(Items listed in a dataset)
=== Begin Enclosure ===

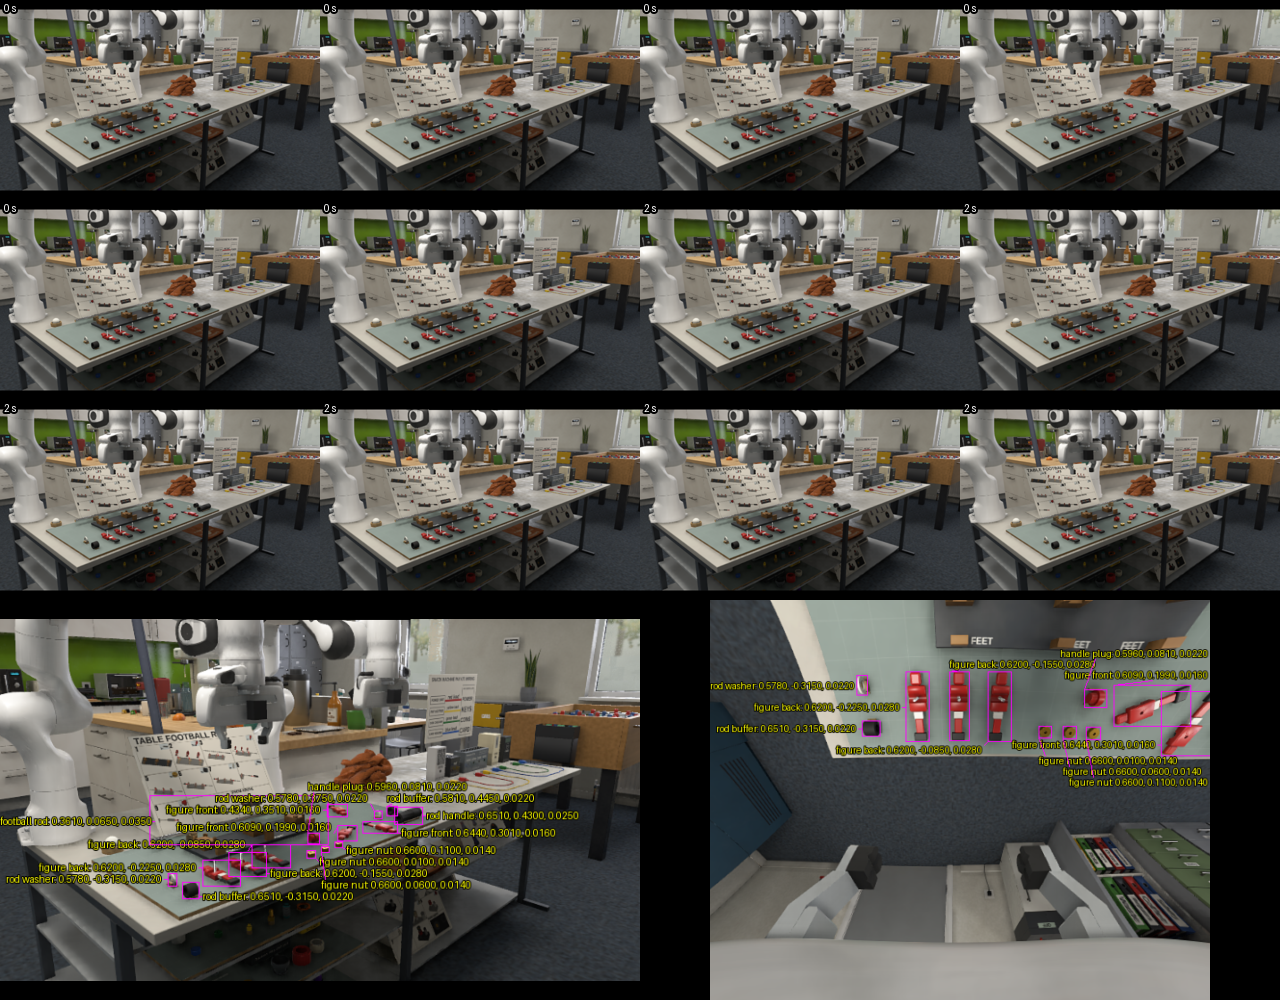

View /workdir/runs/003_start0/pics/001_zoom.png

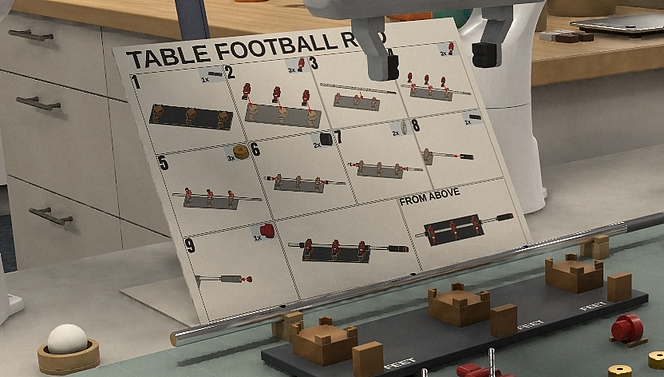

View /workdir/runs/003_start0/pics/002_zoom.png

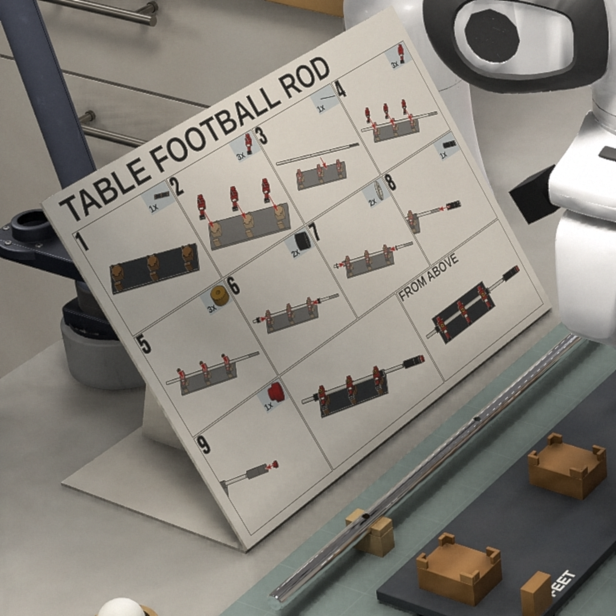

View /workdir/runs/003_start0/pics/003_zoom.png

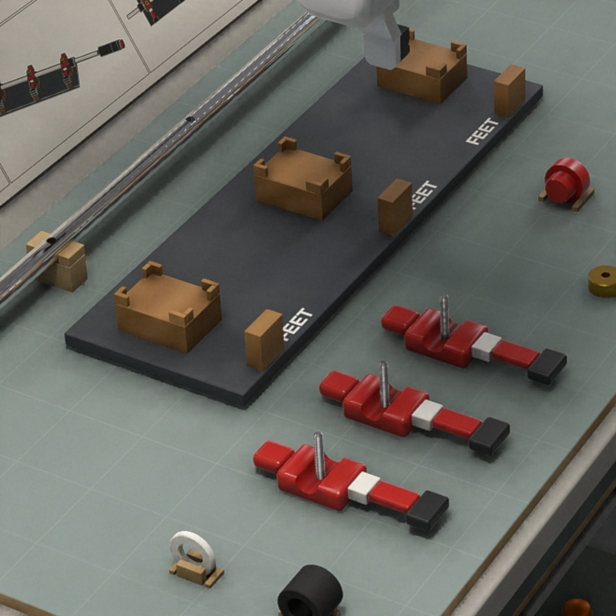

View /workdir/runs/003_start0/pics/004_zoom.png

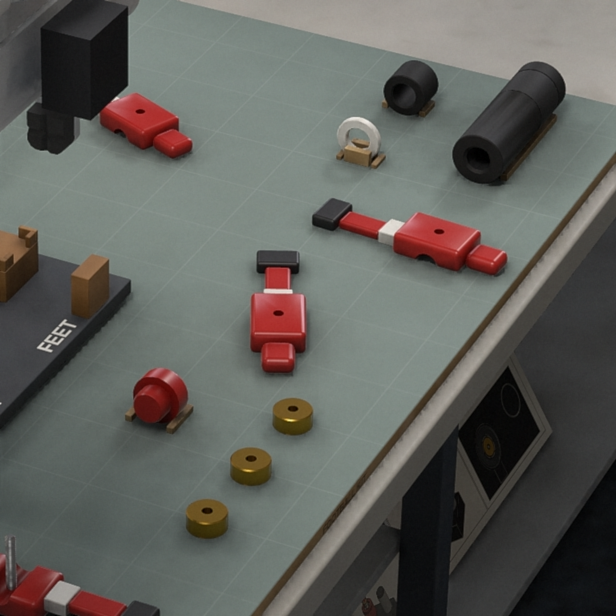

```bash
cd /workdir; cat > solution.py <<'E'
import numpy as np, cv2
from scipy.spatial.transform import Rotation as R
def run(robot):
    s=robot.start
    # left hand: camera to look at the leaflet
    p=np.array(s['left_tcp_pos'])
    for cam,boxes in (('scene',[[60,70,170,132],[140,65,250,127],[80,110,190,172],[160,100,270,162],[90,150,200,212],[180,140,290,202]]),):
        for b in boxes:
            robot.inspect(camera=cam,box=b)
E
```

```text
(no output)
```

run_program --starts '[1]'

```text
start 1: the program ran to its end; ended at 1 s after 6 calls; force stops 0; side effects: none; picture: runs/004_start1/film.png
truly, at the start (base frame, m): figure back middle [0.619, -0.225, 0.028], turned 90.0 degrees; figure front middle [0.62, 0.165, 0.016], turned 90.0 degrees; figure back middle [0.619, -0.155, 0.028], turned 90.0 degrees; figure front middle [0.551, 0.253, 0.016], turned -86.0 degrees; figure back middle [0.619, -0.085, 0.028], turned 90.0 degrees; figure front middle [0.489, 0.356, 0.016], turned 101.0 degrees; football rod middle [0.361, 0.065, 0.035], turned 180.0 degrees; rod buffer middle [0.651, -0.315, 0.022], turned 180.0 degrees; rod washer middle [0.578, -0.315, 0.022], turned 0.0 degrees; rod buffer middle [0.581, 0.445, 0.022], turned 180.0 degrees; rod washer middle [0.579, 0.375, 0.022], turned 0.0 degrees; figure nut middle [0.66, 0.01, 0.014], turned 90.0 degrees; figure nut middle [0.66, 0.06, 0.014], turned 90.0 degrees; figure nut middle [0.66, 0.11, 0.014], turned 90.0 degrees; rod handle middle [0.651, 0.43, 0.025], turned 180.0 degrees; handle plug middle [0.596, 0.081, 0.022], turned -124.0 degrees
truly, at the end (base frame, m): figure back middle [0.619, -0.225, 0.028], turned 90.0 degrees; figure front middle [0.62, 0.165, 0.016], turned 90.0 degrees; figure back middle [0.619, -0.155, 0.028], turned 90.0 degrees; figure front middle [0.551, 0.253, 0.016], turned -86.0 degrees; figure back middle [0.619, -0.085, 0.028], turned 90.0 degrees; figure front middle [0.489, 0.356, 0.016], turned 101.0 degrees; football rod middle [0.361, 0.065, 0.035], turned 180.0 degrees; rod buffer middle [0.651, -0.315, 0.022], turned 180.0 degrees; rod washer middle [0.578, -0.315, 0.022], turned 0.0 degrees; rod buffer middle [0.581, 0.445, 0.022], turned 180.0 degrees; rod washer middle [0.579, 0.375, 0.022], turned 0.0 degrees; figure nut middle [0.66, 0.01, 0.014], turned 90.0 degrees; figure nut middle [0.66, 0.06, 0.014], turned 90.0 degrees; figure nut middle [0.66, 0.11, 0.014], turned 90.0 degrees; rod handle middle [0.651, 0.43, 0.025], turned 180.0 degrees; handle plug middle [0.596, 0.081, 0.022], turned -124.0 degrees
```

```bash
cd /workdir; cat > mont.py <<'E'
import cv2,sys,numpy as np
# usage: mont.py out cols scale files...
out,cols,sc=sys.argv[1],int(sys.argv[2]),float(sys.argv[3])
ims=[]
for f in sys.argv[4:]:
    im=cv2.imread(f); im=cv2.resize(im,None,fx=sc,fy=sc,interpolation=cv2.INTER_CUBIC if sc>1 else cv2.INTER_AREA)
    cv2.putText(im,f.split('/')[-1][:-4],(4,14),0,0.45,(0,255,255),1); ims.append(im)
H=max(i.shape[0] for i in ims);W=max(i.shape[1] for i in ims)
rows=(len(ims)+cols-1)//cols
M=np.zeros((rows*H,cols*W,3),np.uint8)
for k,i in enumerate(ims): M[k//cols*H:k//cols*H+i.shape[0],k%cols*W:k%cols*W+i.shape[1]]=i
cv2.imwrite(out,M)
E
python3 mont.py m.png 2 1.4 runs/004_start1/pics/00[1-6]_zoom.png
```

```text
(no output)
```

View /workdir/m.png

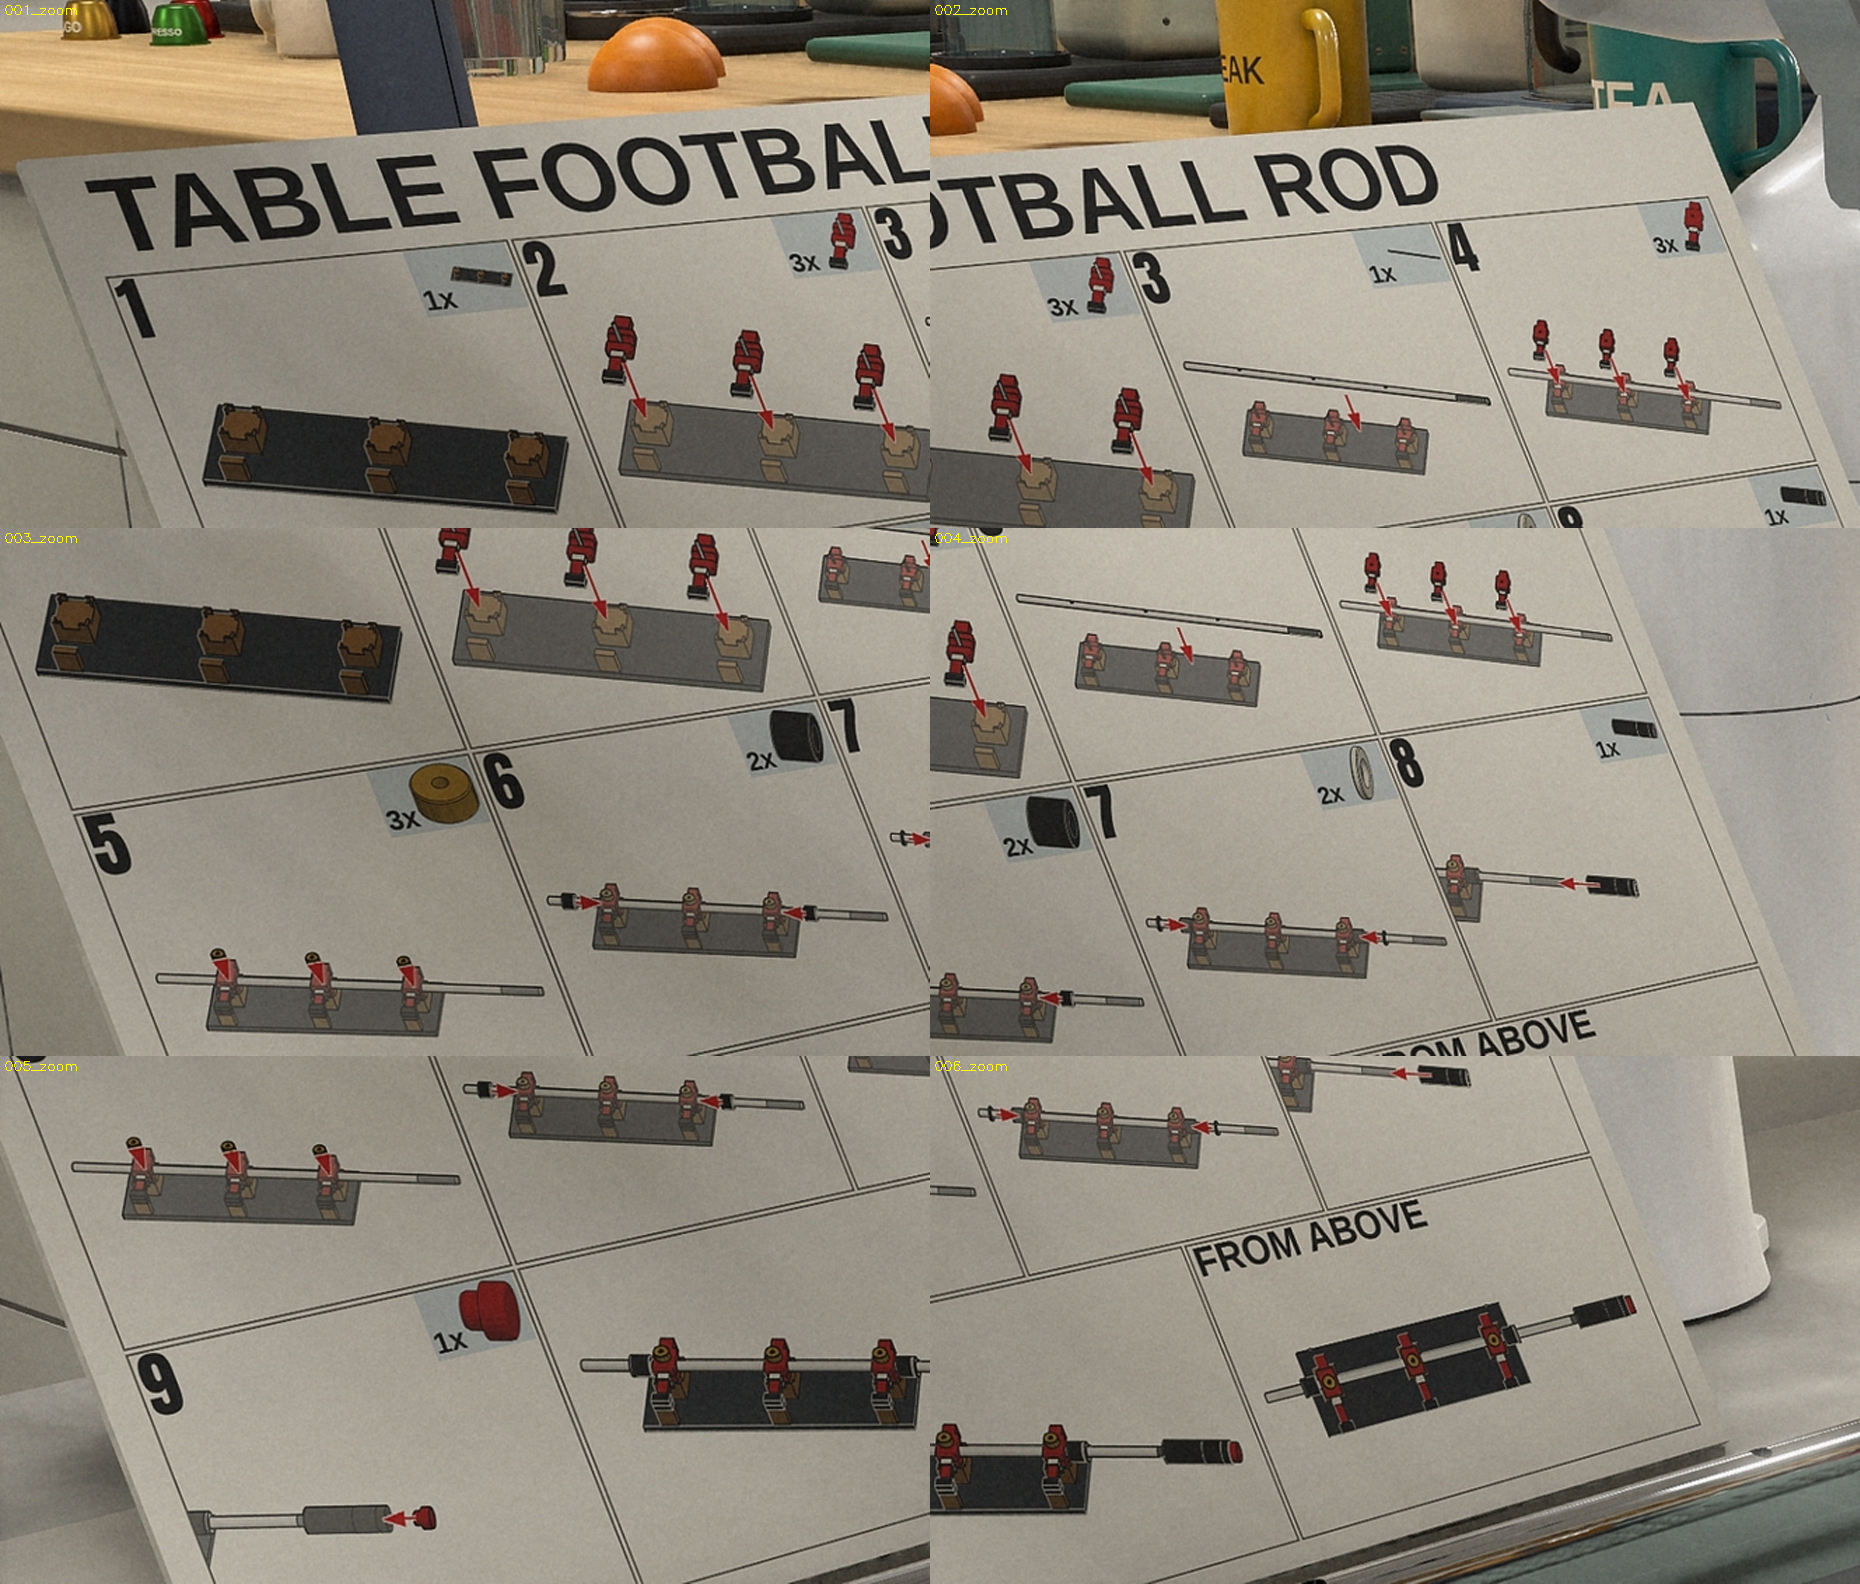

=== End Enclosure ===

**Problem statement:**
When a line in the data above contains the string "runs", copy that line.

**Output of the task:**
View /workdir/runs/003_start0/pics/001_zoom.png
View /workdir/runs/003_start0/pics/002_zoom.png
View /workdir/runs/003_start0/pics/003_zoom.png
View /workdir/runs/003_start0/pics/004_zoom.png
start 1: the program ran to its end; ended at 1 s after 6 calls; force stops 0; side effects: none; picture: runs/004_start1/film.png
python3 mont.py m.png 2 1.4 runs/004_start1/pics/00[1-6]_zoom.png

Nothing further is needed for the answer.